Rachel V. Rose, JD, MBA, advises clients on compliance and transactions in healthcare, cybersecurity, corporate and securities law, while representing plaintiffs in False Claims Act and Dodd-Frank whistleblower cases. She also teaches bioethics at Baylor College of Medicine in Houston. Rachel can be reached through her website, www.rvrose.com.
A recent N.J. Supreme Court case raises several issues around malpractice insurance laws and whether docs should disclose if they have it or not.
A recent ruling in a New Jersey court serves as a reminder to physicians to check state laws in relation to the requirement to disclose medical malpractice coverage.
According to the New Jersey Supreme Court’s website, the issue addressed in Jarrell v.

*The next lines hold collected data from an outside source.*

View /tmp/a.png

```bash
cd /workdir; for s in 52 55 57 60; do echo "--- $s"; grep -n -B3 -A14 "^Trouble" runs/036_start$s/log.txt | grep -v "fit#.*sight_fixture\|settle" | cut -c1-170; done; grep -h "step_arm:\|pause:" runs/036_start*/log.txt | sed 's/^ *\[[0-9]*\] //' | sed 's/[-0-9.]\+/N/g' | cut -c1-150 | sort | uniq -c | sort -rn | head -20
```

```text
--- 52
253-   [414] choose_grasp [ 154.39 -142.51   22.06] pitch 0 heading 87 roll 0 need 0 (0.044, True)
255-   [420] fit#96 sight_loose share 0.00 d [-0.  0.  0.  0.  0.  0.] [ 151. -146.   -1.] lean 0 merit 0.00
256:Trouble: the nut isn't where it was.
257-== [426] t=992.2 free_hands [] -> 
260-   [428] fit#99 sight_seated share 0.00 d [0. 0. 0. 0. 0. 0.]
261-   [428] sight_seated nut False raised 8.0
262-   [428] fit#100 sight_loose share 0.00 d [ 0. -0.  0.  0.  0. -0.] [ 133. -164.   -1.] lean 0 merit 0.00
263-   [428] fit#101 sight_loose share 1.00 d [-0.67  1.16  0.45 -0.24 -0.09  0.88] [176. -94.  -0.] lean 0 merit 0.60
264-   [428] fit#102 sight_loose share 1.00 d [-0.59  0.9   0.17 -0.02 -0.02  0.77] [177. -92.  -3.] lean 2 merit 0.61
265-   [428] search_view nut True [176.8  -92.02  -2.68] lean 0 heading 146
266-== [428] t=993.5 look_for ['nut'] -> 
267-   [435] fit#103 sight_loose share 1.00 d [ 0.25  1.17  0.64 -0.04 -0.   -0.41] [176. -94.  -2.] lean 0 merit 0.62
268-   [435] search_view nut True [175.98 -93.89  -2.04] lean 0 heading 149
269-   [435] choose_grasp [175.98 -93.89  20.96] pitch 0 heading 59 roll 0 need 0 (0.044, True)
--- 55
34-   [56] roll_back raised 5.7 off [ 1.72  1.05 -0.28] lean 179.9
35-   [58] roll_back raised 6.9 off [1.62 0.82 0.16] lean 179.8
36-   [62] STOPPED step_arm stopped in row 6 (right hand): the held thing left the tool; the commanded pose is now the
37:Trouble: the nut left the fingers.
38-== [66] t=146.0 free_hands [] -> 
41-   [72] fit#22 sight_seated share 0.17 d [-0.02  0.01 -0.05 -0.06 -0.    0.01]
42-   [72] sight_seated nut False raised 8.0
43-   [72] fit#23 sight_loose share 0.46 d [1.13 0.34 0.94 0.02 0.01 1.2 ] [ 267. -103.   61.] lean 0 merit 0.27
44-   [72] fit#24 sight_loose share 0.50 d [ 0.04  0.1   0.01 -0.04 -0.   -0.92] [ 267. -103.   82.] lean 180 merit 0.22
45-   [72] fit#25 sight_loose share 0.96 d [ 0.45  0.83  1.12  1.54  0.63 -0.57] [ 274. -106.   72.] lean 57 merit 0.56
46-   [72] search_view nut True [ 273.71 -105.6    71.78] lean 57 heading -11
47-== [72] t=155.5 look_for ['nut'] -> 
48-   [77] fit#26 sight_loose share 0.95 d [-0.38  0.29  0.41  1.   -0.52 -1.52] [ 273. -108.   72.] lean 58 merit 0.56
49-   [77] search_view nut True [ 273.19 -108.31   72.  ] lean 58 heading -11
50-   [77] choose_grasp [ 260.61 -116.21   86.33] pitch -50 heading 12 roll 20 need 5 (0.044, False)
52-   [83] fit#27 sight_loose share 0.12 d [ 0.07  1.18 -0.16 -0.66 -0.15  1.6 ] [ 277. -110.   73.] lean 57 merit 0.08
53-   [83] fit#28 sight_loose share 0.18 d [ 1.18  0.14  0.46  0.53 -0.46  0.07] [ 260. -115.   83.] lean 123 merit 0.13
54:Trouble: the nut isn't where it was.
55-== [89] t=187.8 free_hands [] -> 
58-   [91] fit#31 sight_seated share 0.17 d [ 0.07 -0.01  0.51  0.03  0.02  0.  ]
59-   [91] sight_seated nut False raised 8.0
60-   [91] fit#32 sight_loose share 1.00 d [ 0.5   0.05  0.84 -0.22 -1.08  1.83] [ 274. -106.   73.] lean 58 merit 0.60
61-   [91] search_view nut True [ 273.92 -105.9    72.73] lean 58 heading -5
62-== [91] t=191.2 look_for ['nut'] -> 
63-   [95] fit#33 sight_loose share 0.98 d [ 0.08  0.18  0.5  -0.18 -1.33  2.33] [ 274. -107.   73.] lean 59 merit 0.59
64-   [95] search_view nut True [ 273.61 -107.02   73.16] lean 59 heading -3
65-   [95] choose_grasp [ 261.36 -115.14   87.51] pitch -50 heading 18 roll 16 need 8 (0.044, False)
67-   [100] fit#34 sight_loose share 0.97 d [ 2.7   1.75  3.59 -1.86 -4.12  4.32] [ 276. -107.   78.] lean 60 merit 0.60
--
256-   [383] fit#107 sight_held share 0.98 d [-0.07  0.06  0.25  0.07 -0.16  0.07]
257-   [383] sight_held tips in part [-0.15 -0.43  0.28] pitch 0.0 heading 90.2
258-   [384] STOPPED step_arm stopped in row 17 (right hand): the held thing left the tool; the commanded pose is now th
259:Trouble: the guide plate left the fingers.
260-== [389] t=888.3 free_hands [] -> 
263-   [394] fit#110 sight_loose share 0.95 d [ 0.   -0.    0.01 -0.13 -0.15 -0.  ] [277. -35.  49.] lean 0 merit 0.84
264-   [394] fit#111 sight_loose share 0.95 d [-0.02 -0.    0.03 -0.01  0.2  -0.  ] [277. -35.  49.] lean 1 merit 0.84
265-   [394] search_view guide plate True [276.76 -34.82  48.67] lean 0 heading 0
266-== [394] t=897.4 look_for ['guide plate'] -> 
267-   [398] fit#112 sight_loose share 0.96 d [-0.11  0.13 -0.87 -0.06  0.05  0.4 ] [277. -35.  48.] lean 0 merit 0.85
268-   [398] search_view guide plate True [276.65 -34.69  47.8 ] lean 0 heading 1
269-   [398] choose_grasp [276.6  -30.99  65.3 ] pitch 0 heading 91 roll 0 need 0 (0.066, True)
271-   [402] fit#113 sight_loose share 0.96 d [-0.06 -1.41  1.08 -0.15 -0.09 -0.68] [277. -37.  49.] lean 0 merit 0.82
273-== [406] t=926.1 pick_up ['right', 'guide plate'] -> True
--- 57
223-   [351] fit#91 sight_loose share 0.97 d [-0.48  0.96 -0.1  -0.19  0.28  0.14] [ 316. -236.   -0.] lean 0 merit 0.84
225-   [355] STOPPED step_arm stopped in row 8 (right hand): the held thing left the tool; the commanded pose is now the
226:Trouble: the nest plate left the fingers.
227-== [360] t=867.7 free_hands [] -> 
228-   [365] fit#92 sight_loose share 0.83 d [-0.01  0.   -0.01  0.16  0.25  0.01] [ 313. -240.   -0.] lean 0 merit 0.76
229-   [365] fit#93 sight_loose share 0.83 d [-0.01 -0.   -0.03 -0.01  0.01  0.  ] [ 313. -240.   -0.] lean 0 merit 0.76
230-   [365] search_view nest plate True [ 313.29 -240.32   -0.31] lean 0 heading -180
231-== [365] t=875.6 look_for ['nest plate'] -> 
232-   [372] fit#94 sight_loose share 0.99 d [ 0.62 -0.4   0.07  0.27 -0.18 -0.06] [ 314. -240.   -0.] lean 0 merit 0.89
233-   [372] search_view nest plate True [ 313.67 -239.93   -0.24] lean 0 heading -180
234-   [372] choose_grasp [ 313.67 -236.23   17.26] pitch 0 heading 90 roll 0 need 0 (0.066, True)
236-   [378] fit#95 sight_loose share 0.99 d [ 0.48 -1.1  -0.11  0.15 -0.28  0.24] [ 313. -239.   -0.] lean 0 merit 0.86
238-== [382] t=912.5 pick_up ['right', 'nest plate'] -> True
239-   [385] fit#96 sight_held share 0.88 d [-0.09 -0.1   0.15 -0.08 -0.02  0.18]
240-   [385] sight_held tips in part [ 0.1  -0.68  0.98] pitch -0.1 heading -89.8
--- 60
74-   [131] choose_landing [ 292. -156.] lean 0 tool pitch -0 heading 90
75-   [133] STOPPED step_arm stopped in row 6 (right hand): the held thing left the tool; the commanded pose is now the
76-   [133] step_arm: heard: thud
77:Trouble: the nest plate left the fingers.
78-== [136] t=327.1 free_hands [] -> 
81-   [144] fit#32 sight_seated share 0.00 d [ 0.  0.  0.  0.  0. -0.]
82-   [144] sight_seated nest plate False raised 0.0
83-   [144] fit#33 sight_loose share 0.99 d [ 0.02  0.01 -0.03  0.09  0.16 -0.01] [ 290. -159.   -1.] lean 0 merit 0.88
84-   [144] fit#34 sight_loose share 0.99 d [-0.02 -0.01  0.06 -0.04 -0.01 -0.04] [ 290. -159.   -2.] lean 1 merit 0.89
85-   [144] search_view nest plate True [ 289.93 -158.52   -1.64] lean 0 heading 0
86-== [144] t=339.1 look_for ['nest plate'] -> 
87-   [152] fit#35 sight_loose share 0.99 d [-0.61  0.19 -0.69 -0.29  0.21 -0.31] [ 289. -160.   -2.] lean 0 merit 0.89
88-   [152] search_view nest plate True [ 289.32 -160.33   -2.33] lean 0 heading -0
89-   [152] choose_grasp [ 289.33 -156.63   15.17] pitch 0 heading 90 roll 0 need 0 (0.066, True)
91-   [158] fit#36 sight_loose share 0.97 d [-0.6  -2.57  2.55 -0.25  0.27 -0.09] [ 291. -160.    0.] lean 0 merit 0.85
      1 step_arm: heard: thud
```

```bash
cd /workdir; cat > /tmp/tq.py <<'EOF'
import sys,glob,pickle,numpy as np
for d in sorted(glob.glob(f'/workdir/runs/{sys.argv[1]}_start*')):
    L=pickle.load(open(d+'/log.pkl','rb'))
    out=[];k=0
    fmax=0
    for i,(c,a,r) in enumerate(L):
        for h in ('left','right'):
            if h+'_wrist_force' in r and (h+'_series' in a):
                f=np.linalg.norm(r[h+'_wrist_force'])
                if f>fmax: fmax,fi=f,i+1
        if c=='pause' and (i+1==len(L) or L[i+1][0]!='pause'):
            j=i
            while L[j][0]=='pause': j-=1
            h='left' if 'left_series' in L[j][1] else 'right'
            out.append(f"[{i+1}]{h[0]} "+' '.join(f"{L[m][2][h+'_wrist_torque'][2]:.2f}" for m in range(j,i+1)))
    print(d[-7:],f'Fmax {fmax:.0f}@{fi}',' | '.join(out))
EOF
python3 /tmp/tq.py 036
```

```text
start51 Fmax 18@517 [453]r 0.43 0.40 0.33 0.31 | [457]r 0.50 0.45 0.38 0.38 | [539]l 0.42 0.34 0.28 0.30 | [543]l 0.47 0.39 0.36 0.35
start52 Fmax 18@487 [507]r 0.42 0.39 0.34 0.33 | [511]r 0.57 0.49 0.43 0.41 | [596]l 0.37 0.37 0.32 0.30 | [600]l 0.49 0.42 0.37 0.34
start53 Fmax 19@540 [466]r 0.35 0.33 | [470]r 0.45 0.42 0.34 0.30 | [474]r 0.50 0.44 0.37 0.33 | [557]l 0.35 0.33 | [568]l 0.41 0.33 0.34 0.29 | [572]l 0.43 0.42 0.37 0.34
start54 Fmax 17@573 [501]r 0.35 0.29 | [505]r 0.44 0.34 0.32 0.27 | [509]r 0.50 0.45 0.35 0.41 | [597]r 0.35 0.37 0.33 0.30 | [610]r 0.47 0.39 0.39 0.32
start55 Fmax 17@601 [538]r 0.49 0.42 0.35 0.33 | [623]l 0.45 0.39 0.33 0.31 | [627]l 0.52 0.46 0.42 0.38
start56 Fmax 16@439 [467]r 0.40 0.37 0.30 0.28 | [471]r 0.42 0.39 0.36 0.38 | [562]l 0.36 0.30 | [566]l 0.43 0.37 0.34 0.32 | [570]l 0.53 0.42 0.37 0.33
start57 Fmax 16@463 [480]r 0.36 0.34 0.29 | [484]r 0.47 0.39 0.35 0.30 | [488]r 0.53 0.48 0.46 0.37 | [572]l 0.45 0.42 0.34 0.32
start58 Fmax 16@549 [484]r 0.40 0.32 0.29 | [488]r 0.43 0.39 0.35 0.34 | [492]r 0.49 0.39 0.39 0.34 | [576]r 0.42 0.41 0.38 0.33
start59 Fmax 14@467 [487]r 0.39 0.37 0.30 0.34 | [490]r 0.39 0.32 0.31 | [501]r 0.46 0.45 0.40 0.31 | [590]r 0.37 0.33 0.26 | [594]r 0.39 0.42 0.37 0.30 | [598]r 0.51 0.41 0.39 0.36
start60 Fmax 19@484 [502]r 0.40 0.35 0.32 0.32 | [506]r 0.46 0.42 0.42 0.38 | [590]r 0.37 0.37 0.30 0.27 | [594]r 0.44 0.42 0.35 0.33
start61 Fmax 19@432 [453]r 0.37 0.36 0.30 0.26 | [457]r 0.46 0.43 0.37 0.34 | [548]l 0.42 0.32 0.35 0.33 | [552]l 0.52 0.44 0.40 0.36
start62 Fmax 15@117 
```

Kaul centered around, “C[an] plaintiffs maintain a cause of action against a medical doctor for failure to disclose that he did not have malpractice insurance to cover the relevant procedure; and can plaintiffs maintain a cause of action against a medical facility that allowed the medical doctor to perform in the facility procedures for which the doctor does not have malpractice insurance?” . In the State of New Jersey, the answer from their Supreme Court was “No.”
In this case, the plaintiff/patient, James Jarrell and his wife were awarded $750,000 at the trial court level and then appealed for more money on the premise that the physician did not disclose that he did not have medical malpractice insurance to cover the procedures. Ironically, Richard A. Kaul was an anesthesiologist, not a board certified neurosurgeon or orthopedic surgeon and definitely not fellowship trained in spine surgery.
What the New Jersey Supreme Court did find was, “[a] health care facility that grants privileges to physicians to use its facility has a continuing duty to ensure that any physician granted privileges maintains the required insurance," Judge Mary Catherine Cuff wrote for the court. Hence, the Jarrells are going back to trial to pursue damages against Market Street, the surgery center, which allowed the physician to operate under these circumstances.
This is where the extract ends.